ベルリン・フィルの意義

戦火のマエストロ 近衛秀麿

戦火のマエストロ 近衛秀麿

話のメインはもちろん戦時中のユダヤ人救済(レジスタンス)へのコミットメントだと思うが、ベルリン・フィルを取材して、この設立時から自主運営のオーケストラが、20世紀前半には音楽学校やマネジメントを含めた音楽総合企業になっていたことが具体的に説明されていて興味深い。

貴志康一は社交家で日本の大使館などを巻き込んで色々派手に企画していたようだが、近衛秀麿は現地の「楽壇」により深く食い込んでいる印象がある。

戦後、朝比奈隆が1953/54年の最初の渡欧でベルリン・フィルを重視したのは、単に上手いとか、名門とかいうのではなく、どうすればオーケストラを民間で自主運営できるのか、大阪のオーケストラ運営のお手本にしたんだろうと思う。

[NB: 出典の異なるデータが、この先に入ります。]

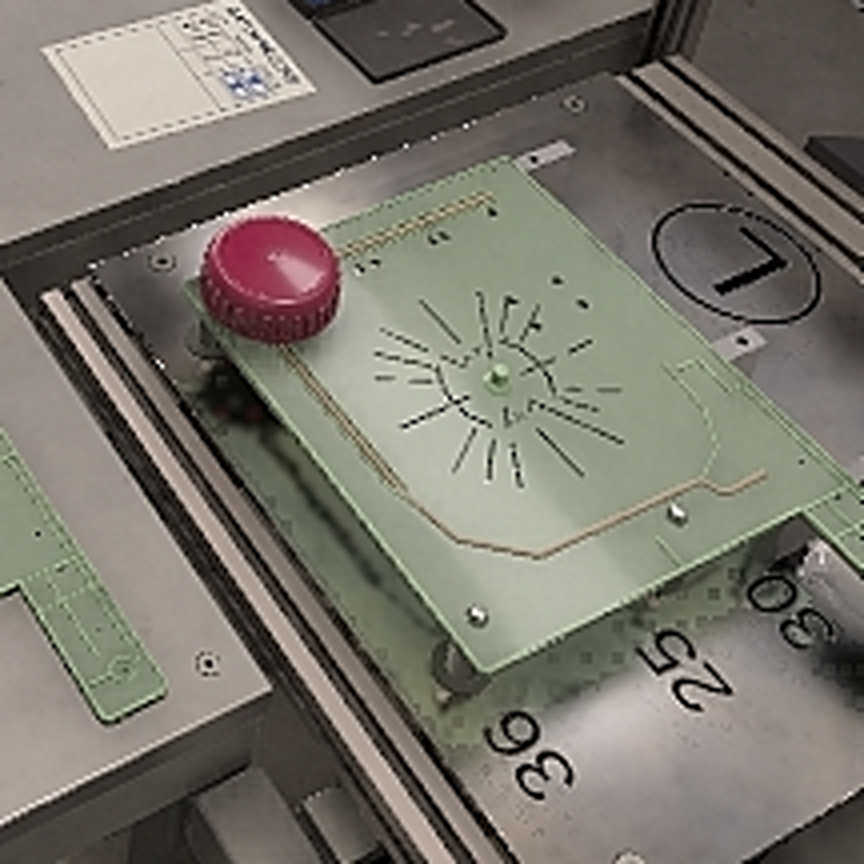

(BPOのティンパニーのテーリヒェンを関響に招くなど、楽員の交流もやっています。)

大阪でオーケストラを作っただけじゃなく、マネジメント(梶本)との太いパイプがあったし、音楽学校とも連携しようとしていた。そしてさらにオペラをやって、メディア(関西音楽新聞)も持っていた。総合的にやった(できた)ことが大きかったんだろうと思いますね。

「東アジアのクラシック音楽」は、アイデンティティ・ポリティクスみたいな「心の問題」だけでは片付かない事業だったんだろうと思うな。戦後においても。